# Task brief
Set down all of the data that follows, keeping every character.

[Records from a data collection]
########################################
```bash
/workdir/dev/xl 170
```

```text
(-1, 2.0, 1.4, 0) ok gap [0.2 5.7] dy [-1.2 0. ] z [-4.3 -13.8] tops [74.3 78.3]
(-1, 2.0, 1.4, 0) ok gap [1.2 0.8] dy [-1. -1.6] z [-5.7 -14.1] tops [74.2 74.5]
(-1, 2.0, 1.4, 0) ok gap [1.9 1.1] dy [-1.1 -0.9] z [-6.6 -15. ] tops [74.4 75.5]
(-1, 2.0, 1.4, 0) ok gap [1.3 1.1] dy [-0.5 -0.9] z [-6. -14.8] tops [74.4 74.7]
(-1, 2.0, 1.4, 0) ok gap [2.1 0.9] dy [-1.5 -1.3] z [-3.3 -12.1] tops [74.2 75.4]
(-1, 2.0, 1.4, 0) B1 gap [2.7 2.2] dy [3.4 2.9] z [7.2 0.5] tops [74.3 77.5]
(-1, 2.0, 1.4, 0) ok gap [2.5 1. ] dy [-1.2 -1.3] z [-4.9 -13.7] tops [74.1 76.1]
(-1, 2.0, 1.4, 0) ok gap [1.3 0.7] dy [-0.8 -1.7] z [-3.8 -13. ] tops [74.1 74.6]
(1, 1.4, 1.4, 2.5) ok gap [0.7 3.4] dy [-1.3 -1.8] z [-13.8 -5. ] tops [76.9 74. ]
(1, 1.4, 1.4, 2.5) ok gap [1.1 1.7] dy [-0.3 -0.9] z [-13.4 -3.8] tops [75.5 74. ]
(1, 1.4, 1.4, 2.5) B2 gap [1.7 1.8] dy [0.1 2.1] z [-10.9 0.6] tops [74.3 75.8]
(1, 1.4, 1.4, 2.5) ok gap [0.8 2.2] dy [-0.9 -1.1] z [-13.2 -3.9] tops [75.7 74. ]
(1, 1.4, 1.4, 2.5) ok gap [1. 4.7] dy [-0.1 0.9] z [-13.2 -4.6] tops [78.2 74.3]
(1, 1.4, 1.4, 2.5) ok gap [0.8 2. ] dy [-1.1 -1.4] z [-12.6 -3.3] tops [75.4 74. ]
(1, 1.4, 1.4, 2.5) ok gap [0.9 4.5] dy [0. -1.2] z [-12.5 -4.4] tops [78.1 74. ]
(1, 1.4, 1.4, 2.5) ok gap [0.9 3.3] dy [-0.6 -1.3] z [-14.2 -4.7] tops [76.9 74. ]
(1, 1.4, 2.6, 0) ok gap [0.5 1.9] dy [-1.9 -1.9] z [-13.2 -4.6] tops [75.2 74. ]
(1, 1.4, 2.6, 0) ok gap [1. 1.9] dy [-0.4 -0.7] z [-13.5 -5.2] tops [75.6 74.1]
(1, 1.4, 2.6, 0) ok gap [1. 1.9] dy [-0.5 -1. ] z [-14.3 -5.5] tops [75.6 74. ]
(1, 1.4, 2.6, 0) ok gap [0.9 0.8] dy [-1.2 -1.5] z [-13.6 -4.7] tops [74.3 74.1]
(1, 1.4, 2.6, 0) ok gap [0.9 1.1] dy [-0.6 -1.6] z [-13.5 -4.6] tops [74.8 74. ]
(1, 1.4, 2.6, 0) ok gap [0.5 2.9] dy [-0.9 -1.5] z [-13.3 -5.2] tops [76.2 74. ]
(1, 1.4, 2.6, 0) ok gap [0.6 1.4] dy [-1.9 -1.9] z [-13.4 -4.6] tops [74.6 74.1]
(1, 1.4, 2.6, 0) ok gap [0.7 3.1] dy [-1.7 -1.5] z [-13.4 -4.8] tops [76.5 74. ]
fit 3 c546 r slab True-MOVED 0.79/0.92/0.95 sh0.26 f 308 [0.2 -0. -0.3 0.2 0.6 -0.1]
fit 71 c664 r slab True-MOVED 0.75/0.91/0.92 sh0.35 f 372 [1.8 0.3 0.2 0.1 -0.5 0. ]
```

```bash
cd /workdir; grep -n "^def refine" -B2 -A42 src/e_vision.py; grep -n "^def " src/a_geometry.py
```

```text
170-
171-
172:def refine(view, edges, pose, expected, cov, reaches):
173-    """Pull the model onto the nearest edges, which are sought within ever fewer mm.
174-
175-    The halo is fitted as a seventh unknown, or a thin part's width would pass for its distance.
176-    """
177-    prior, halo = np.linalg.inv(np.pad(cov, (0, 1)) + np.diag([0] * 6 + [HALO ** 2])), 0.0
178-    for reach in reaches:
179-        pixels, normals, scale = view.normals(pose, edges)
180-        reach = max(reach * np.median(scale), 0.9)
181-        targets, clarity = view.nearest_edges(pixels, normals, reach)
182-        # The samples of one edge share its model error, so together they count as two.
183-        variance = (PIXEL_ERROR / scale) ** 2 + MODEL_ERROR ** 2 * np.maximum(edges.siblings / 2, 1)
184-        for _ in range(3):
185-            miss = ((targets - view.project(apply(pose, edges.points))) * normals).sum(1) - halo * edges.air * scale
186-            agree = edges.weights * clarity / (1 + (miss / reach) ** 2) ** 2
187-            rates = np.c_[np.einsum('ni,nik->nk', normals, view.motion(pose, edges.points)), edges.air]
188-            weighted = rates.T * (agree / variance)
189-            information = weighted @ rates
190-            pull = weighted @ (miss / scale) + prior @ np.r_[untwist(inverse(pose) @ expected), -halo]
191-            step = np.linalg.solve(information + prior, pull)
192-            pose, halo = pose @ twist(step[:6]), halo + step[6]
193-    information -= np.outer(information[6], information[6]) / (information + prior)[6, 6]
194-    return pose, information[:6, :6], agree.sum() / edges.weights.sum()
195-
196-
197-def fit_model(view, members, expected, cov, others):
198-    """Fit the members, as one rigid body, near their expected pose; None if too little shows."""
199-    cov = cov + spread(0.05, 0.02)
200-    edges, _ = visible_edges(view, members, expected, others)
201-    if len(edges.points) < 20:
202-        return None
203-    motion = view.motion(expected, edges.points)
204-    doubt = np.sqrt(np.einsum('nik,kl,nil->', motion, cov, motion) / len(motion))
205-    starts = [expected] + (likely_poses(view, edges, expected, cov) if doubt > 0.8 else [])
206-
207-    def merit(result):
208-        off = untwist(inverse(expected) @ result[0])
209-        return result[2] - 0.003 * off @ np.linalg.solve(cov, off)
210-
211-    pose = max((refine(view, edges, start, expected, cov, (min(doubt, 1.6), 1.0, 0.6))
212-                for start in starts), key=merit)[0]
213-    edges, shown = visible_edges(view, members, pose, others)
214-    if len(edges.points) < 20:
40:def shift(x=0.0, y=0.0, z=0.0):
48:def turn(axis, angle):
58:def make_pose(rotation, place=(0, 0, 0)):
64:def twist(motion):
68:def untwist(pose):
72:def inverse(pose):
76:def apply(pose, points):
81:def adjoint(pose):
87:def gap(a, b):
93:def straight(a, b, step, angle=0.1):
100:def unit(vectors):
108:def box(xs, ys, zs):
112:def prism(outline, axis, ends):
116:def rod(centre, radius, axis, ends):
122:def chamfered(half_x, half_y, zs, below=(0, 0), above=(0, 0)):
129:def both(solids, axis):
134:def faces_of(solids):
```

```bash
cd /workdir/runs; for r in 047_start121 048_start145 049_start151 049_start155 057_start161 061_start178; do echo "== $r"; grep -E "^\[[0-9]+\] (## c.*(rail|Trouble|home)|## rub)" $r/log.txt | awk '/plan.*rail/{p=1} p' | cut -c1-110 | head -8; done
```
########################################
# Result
```bash
/workdir/dev/xl 170
```

```text
(-1, 2.0, 1.4, 0) ok gap [0.2 5.7] dy [-1.2 0. ] z [-4.3 -13.8] tops [74.3 78.3]
(-1, 2.0, 1.4, 0) ok gap [1.2 0.8] dy [-1. -1.6] z [-5.7 -14.1] tops [74.2 74.5]
(-1, 2.0, 1.4, 0) ok gap [1.9 1.1] dy [-1.1 -0.9] z [-6.6 -15. ] tops [74.4 75.5]
(-1, 2.0, 1.4, 0) ok gap [1.3 1.1] dy [-0.5 -0.9] z [-6. -14.8] tops [74.4 74.7]
(-1, 2.0, 1.4, 0) ok gap [2.1 0.9] dy [-1.5 -1.3] z [-3.3 -12.1] tops [74.2 75.4]
(-1, 2.0, 1.4, 0) B1 gap [2.7 2.2] dy [3.4 2.9] z [7.2 0.5] tops [74.3 77.5]
(-1, 2.0, 1.4, 0) ok gap [2.5 1. ] dy [-1.2 -1.3] z [-4.9 -13.7] tops [74.1 76.1]
(-1, 2.0, 1.4, 0) ok gap [1.3 0.7] dy [-0.8 -1.7] z [-3.8 -13. ] tops [74.1 74.6]
(1, 1.4, 1.4, 2.5) ok gap [0.7 3.4] dy [-1.3 -1.8] z [-13.8 -5. ] tops [76.9 74. ]
(1, 1.4, 1.4, 2.5) ok gap [1.1 1.7] dy [-0.3 -0.9] z [-13.4 -3.8] tops [75.5 74. ]
(1, 1.4, 1.4, 2.5) B2 gap [1.7 1.8] dy [0.1 2.1] z [-10.9 0.6] tops [74.3 75.8]
(1, 1.4, 1.4, 2.5) ok gap [0.8 2.2] dy [-0.9 -1.1] z [-13.2 -3.9] tops [75.7 74. ]
(1, 1.4, 1.4, 2.5) ok gap [1. 4.7] dy [-0.1 0.9] z [-13.2 -4.6] tops [78.2 74.3]
(1, 1.4, 1.4, 2.5) ok gap [0.8 2. ] dy [-1.1 -1.4] z [-12.6 -3.3] tops [75.4 74. ]
(1, 1.4, 1.4, 2.5) ok gap [0.9 4.5] dy [0. -1.2] z [-12.5 -4.4] tops [78.1 74. ]
(1, 1.4, 1.4, 2.5) ok gap [0.9 3.3] dy [-0.6 -1.3] z [-14.2 -4.7] tops [76.9 74. ]
(1, 1.4, 2.6, 0) ok gap [0.5 1.9] dy [-1.9 -1.9] z [-13.2 -4.6] tops [75.2 74. ]
(1, 1.4, 2.6, 0) ok gap [1. 1.9] dy [-0.4 -0.7] z [-13.5 -5.2] tops [75.6 74.1]
(1, 1.4, 2.6, 0) ok gap [1. 1.9] dy [-0.5 -1. ] z [-14.3 -5.5] tops [75.6 74. ]
(1, 1.4, 2.6, 0) ok gap [0.9 0.8] dy [-1.2 -1.5] z [-13.6 -4.7] tops [74.3 74.1]
(1, 1.4, 2.6, 0) ok gap [0.9 1.1] dy [-0.6 -1.6] z [-13.5 -4.6] tops [74.8 74. ]
(1, 1.4, 2.6, 0) ok gap [0.5 2.9] dy [-0.9 -1.5] z [-13.3 -5.2] tops [76.2 74. ]
(1, 1.4, 2.6, 0) ok gap [0.6 1.4] dy [-1.9 -1.9] z [-13.4 -4.6] tops [74.6 74.1]
(1, 1.4, 2.6, 0) ok gap [0.7 3.1] dy [-1.7 -1.5] z [-13.4 -4.8] tops [76.5 74. ]
fit 3 c546 r slab True-MOVED 0.79/0.92/0.95 sh0.26 f 308 [0.2 -0. -0.3 0.2 0.6 -0.1]
fit 71 c664 r slab True-MOVED 0.75/0.91/0.92 sh0.35 f 372 [1.8 0.3 0.2 0.1 -0.5 0. ]
```

```bash
cd /workdir; grep -n "^def refine" -B2 -A42 src/e_vision.py; grep -n "^def " src/a_geometry.py
```

```text
170-
171-
172:def refine(view, edges, pose, expected, cov, reaches):
173-    """Pull the model onto the nearest edges, which are sought within ever fewer mm.
174-
175-    The halo is fitted as a seventh unknown, or a thin part's width would pass for its distance.
176-    """
177-    prior, halo = np.linalg.inv(np.pad(cov, (0, 1)) + np.diag([0] * 6 + [HALO ** 2])), 0.0
178-    for reach in reaches:
179-        pixels, normals, scale = view.normals(pose, edges)
180-        reach = max(reach * np.median(scale), 0.9)
181-        targets, clarity = view.nearest_edges(pixels, normals, reach)
182-        # The samples of one edge share its model error, so together they count as two.
183-        variance = (PIXEL_ERROR / scale) ** 2 + MODEL_ERROR ** 2 * np.maximum(edges.siblings / 2, 1)
184-        for _ in range(3):
185-            miss = ((targets - view.project(apply(pose, edges.points))) * normals).sum(1) - halo * edges.air * scale
186-            agree = edges.weights * clarity / (1 + (miss / reach) ** 2) ** 2
187-            rates = np.c_[np.einsum('ni,nik->nk', normals, view.motion(pose, edges.points)), edges.air]
188-            weighted = rates.T * (agree / variance)
189-            information = weighted @ rates
190-            pull = weighted @ (miss / scale) + prior @ np.r_[untwist(inverse(pose) @ expected), -halo]
191-            step = np.linalg.solve(information + prior, pull)
192-            pose, halo = pose @ twist(step[:6]), halo + step[6]
193-    information -= np.outer(information[6], information[6]) / (information + prior)[6, 6]
194-    return pose, information[:6, :6], agree.sum() / edges.weights.sum()
195-
196-
197-def fit_model(view, members, expected, cov, others):
198-    """Fit the members, as one rigid body, near their expected pose; None if too little shows."""
199-    cov = cov + spread(0.05, 0.02)
200-    edges, _ = visible_edges(view, members, expected, others)
201-    if len(edges.points) < 20:
202-        return None
203-    motion = view.motion(expected, edges.points)
204-    doubt = np.sqrt(np.einsum('nik,kl,nil->', motion, cov, motion) / len(motion))
205-    starts = [expected] + (likely_poses(view, edges, expected, cov) if doubt > 0.8 else [])
206-
207-    def merit(result):
208-        off = untwist(inverse(expected) @ result[0])
209-        return result[2] - 0.003 * off @ np.linalg.solve(cov, off)
210-
211-    pose = max((refine(view, edges, start, expected, cov, (min(doubt, 1.6), 1.0, 0.6))
212-                for start in starts), key=merit)[0]
213-    edges, shown = visible_edges(view, members, pose, others)
214-    if len(edges.points) < 20:
40:def shift(x=0.0, y=0.0, z=0.0):
48:def turn(axis, angle):
58:def make_pose(rotation, place=(0, 0, 0)):
64:def twist(motion):
68:def untwist(pose):
72:def inverse(pose):
76:def apply(pose, points):
81:def adjoint(pose):
87:def gap(a, b):
93:def straight(a, b, step, angle=0.1):
100:def unit(vectors):
108:def box(xs, ys, zs):
112:def prism(outline, axis, ends):
116:def rod(centre, radius, axis, ends):
122:def chamfered(half_x, half_y, zs, below=(0, 0), above=(0, 0)):
129:def both(solids, axis):
134:def faces_of(solids):
```

```bash
cd /workdir/runs; for r in 047_start121 048_start145 049_start151 049_start155 057_start161 061_start178; do echo "== $r"; grep -E "^\[[0-9]+\] (## c.*(rail|Trouble|home)|## rub)" $r/log.txt | awk '/plan.*rail/{p=1} p' | cut -c1-110 | head -8; done
```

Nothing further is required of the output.